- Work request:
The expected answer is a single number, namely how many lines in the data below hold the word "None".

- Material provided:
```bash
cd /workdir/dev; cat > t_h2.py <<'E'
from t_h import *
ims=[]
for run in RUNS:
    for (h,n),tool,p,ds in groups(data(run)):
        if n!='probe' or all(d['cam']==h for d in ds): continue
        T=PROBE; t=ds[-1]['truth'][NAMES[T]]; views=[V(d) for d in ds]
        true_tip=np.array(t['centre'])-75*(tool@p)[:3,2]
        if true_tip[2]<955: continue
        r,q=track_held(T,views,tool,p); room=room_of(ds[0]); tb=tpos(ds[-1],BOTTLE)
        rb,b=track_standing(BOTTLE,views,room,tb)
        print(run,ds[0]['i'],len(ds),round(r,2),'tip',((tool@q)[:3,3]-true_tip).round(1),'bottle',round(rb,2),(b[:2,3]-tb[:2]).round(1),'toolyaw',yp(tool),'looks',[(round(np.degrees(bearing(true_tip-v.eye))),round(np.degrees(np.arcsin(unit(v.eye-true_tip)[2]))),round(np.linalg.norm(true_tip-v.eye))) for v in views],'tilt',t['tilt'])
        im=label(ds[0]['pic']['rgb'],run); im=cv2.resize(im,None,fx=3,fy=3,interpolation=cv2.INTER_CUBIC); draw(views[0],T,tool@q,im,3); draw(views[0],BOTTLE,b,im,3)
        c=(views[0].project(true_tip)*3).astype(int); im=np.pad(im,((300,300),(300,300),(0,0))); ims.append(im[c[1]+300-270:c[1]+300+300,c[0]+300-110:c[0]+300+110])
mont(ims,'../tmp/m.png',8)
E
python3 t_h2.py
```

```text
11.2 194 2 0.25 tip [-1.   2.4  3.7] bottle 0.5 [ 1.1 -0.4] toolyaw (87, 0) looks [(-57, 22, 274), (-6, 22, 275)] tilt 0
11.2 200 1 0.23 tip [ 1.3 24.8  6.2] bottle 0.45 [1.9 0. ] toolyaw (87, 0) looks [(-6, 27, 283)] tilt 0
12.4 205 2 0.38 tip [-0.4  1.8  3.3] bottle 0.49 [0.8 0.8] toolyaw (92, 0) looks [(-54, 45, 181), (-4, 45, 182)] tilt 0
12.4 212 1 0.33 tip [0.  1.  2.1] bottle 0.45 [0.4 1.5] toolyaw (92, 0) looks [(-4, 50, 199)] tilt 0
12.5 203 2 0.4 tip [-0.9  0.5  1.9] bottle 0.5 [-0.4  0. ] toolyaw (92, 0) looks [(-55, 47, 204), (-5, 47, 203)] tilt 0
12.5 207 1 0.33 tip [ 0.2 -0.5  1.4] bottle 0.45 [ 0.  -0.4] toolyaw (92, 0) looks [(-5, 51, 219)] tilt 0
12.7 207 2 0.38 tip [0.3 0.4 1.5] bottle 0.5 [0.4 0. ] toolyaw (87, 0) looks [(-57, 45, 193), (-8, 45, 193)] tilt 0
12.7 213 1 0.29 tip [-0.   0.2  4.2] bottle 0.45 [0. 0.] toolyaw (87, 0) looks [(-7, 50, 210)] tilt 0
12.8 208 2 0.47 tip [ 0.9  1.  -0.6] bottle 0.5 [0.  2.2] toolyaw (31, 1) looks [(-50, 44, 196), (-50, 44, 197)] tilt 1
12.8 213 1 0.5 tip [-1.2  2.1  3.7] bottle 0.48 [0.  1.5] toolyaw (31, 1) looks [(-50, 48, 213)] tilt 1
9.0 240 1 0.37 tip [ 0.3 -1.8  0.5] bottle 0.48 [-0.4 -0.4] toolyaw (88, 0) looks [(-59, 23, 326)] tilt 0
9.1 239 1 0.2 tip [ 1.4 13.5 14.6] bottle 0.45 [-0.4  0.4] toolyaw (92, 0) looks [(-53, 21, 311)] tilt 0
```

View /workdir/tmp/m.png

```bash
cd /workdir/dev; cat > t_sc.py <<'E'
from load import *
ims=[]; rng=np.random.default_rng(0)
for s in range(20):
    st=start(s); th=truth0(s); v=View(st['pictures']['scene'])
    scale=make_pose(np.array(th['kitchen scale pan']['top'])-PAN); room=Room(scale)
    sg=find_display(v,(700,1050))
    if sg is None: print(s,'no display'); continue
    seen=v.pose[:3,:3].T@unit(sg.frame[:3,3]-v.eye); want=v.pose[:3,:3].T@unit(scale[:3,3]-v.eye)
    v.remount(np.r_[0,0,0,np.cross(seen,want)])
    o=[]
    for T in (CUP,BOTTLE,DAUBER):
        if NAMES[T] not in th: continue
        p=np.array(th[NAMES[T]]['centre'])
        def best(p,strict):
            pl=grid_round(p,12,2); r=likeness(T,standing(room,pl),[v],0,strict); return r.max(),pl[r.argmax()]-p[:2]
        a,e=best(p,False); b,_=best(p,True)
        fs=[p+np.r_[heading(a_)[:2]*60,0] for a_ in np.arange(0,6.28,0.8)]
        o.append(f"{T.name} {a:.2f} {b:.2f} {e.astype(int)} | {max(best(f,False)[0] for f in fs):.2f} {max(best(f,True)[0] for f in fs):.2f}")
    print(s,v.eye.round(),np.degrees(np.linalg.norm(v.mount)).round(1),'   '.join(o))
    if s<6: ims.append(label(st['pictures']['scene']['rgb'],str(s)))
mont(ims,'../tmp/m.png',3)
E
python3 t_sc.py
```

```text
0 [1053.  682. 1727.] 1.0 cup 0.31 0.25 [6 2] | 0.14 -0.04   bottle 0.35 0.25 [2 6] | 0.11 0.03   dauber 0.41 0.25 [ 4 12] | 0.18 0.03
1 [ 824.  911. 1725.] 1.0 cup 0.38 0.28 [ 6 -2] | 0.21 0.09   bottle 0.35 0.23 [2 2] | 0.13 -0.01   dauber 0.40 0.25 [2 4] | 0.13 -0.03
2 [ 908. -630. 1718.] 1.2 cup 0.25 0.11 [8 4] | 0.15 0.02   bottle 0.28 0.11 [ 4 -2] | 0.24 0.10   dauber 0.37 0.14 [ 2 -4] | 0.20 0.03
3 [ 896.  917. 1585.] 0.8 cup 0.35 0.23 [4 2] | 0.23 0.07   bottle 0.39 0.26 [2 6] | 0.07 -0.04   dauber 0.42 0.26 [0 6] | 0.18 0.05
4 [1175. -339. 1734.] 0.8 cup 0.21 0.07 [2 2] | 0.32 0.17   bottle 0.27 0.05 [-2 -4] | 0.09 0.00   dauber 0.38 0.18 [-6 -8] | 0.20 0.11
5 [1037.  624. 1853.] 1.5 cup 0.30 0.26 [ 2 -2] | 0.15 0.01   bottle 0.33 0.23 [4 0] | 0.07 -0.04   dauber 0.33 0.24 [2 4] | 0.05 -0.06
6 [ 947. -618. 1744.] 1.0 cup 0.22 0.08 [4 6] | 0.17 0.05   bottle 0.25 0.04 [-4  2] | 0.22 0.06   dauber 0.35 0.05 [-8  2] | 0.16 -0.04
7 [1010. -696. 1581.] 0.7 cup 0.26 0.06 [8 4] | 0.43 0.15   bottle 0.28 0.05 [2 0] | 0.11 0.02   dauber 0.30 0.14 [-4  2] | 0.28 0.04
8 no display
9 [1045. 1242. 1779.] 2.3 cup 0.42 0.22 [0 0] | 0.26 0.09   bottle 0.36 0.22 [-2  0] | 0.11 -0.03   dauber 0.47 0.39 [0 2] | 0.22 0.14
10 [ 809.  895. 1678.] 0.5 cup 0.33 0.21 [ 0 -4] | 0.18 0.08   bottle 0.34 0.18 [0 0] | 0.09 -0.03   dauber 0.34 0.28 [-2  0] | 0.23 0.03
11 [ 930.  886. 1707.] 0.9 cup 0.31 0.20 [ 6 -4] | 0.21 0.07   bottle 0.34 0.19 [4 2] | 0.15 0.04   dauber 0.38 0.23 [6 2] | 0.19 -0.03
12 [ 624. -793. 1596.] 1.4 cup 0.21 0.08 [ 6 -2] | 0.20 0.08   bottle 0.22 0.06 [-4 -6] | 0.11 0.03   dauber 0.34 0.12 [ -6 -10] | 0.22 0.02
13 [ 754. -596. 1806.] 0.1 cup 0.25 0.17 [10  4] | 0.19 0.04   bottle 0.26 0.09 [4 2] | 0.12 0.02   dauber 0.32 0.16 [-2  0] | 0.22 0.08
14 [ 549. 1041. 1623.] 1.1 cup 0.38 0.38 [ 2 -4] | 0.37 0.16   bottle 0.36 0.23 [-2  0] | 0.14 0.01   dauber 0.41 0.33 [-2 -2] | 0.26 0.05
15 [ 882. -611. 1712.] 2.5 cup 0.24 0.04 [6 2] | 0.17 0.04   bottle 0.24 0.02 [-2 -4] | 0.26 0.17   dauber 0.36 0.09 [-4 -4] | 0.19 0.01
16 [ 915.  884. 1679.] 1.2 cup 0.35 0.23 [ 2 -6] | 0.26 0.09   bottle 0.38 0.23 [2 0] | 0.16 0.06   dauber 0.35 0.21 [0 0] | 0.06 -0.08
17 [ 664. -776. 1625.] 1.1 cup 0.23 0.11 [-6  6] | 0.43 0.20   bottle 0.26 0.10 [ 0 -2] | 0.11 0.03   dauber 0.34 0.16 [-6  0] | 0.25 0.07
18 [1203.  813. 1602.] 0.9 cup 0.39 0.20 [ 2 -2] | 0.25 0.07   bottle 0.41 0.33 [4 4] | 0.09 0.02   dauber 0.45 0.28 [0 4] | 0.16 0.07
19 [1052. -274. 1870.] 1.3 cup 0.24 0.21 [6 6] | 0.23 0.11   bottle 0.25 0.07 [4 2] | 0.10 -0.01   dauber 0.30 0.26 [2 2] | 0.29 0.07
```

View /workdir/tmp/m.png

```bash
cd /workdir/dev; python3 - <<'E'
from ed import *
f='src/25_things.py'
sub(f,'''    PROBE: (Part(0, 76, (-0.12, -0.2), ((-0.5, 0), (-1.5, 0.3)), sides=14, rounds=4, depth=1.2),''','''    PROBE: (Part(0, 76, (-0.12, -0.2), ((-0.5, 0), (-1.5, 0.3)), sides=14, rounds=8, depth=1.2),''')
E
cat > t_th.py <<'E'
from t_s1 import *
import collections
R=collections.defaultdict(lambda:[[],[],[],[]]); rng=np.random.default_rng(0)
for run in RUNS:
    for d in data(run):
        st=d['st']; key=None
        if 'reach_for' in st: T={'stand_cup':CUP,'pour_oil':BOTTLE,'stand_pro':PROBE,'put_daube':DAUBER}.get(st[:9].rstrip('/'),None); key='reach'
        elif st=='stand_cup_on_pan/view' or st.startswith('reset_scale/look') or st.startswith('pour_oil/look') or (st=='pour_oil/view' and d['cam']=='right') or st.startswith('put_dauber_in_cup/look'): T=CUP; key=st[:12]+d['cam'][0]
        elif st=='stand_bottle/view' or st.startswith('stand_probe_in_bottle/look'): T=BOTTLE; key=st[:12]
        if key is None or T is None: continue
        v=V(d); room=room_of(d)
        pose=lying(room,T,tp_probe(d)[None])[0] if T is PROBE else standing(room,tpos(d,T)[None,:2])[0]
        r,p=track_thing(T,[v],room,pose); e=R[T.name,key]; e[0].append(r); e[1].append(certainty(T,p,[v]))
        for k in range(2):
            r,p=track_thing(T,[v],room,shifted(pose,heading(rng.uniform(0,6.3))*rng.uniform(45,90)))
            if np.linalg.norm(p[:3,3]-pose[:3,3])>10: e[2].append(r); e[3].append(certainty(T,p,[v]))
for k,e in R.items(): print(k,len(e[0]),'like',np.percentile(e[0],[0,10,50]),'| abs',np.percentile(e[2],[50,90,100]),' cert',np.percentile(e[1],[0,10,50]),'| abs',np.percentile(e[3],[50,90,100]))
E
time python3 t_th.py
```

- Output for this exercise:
6